The commission heard testimony from over 1,500 people, including high-ranking officials and the Chadian President himself; its report was submitted to Déby on August 5, 2008 and publicized a month later on September 3. This report concluded that Saleh had been arrested by the army at his home in N'Djamena on February 3, but said that it was not possible to reach a conclusion on what happened to him afterwards due to lack of evidence, while noting that "people think he is now dead". The commission raised also some doubts about Yorongar's testimony. Speaking after the report's release, his son, Mohamed Saleh, denounced it as a "parody", and he alleged that Déby was responsible for Saleh's death. According to Mohamed Saleh, Déby ordered the Republican Guard to arrest Saleh, who was then taken to the presidential palace, where he was tortured and killed. Mohamed Saleh demanded that the authorities turn his father's body over to his family.

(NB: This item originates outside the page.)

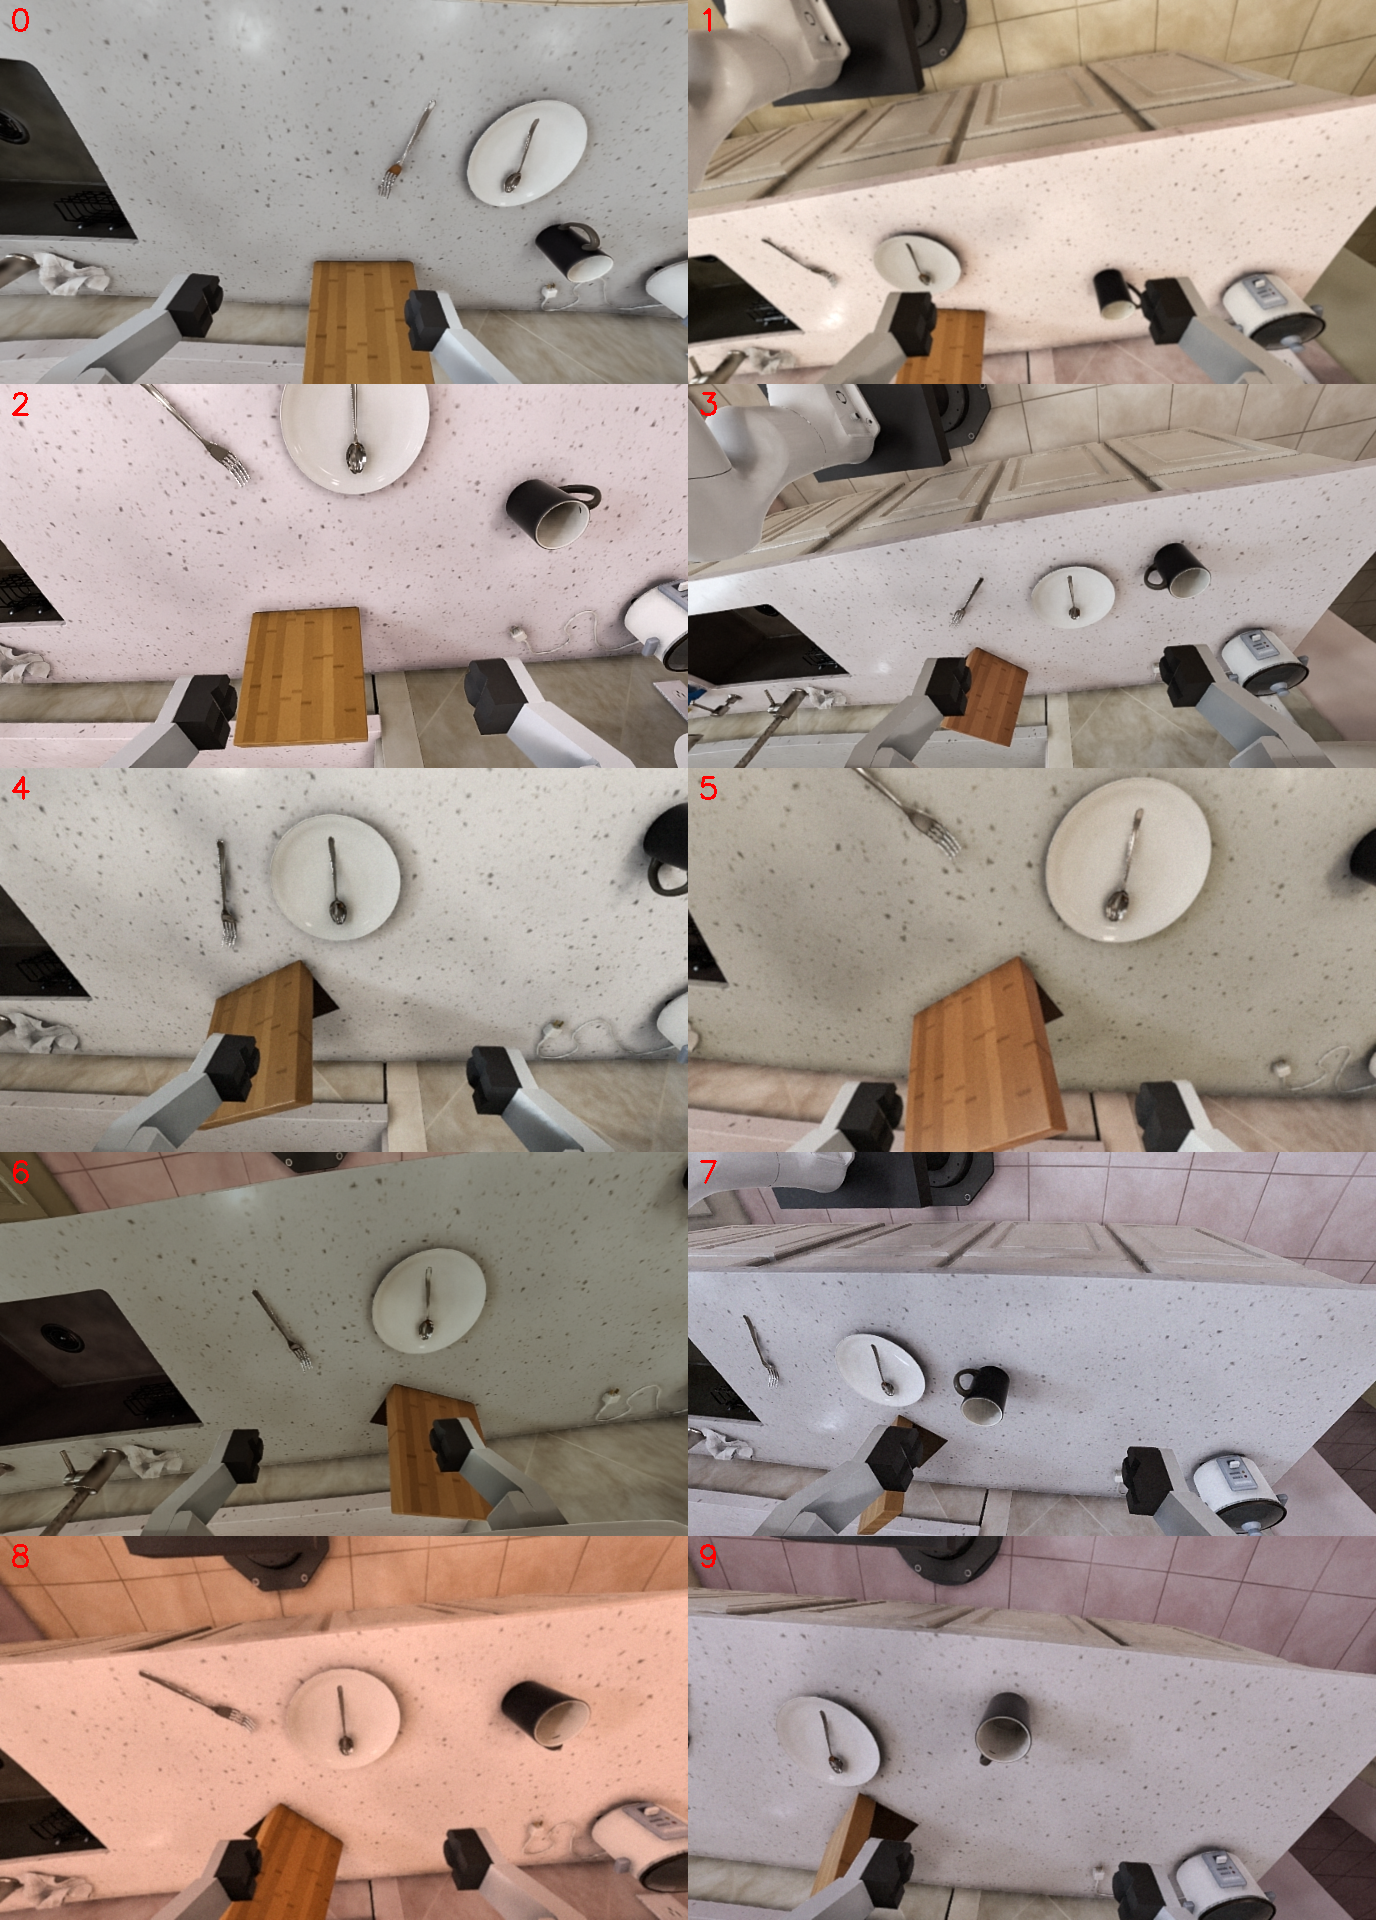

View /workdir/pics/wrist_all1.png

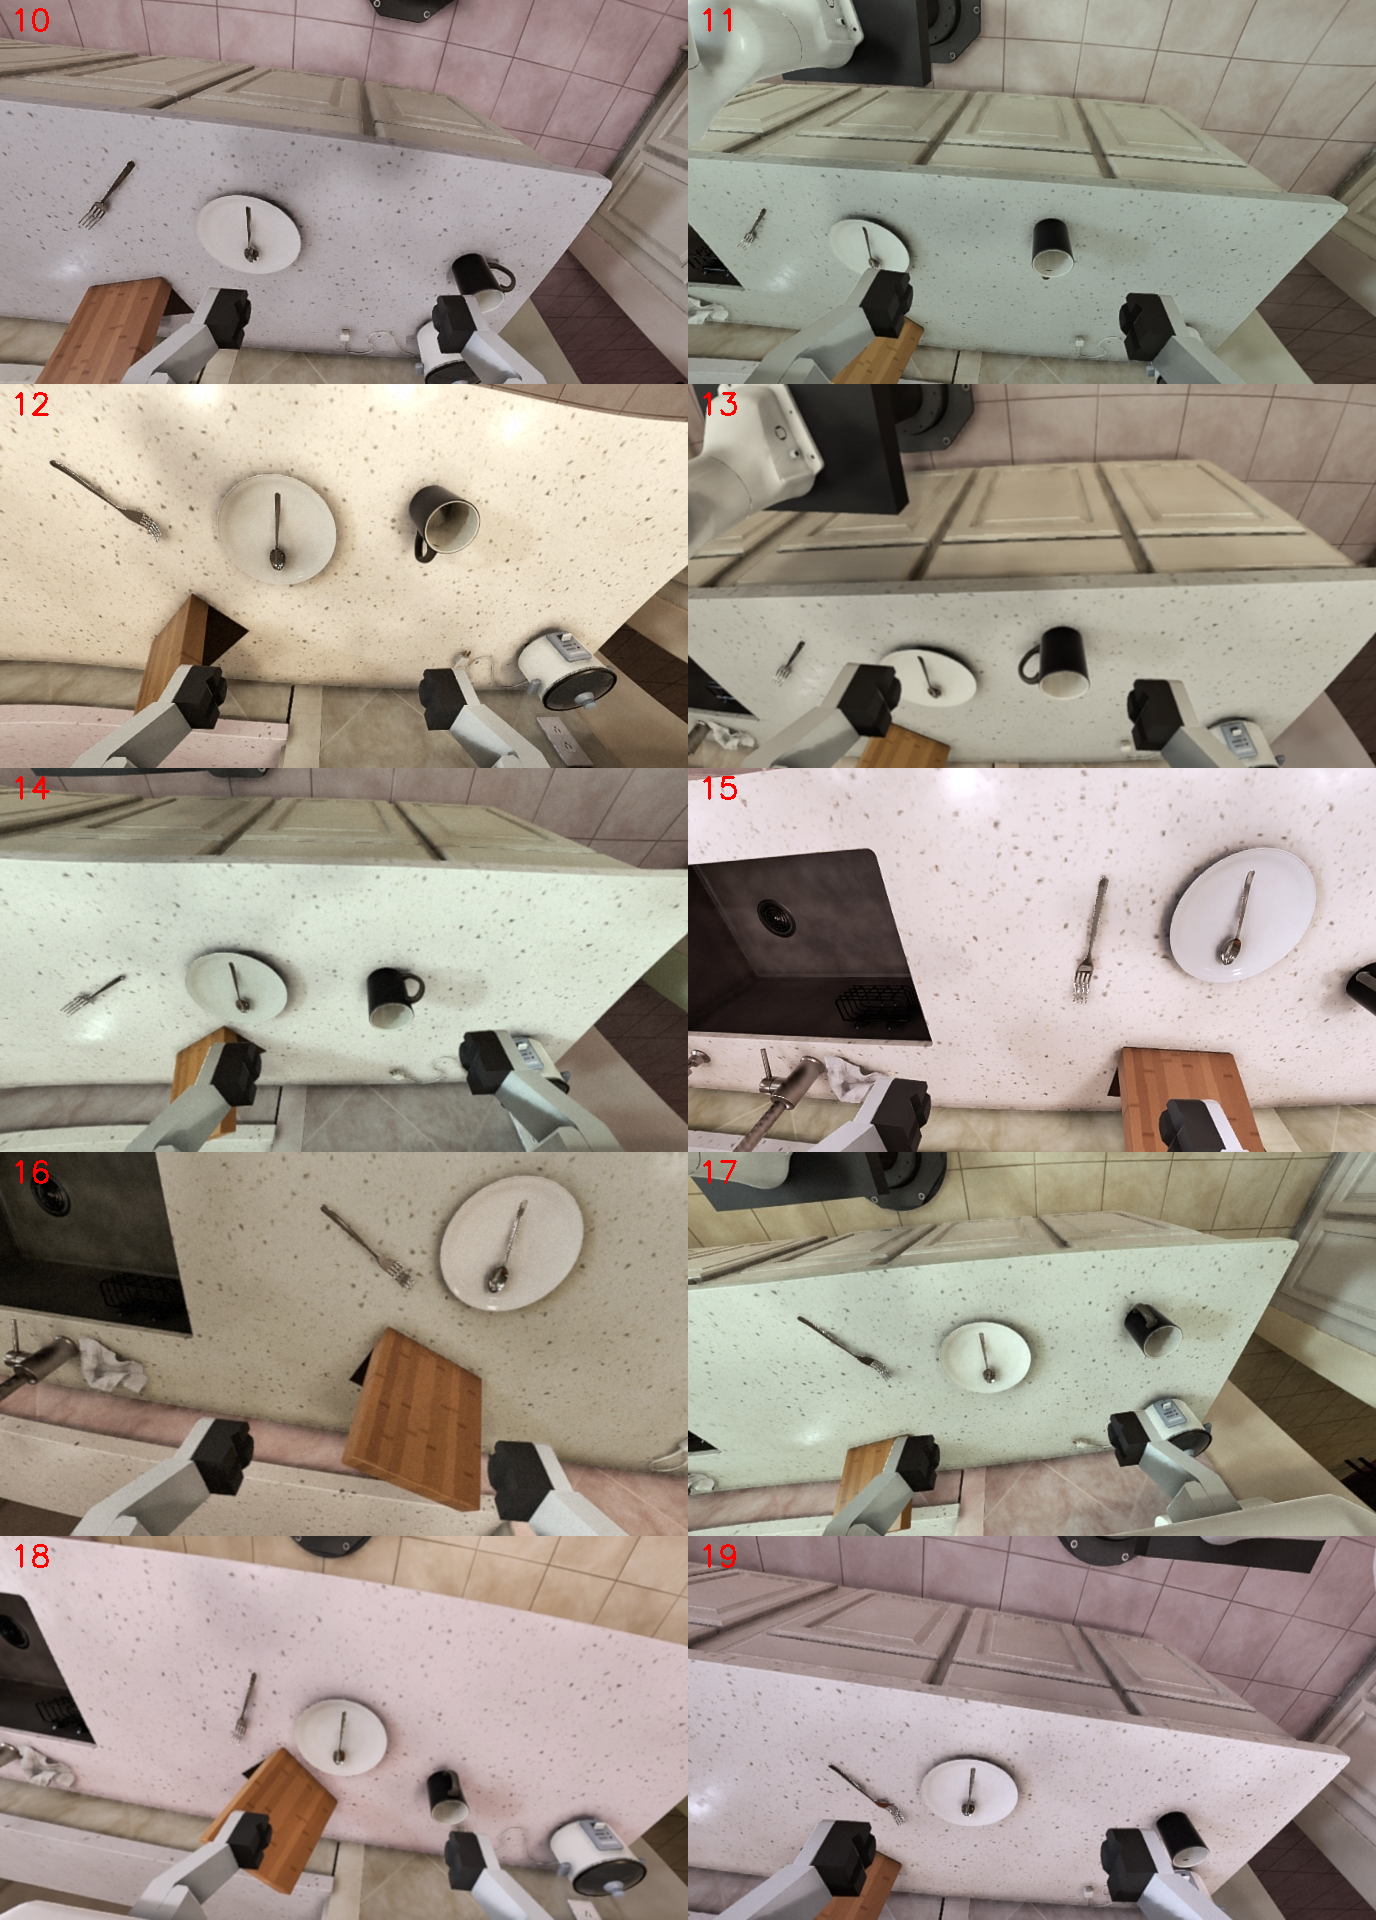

Several French MPs or senators, notably Jean-Pierre Sueur, a senator for the Orléans area, where Ibni Saleh did his PhD, pressured the French government for declassifying the documents relating to the French military intervention in February 2008, when France used their troops stationed in Chad to clear up the government. However it is unlikely the French government will release evidence incriminating Déby's team, especially when France is soliciting Chadian help for their strikes against rebel forces in Mali of January 2013.

In 2017, the French minister of Defence indicated that he declassified the documents requested by the judges in charge of the inquest.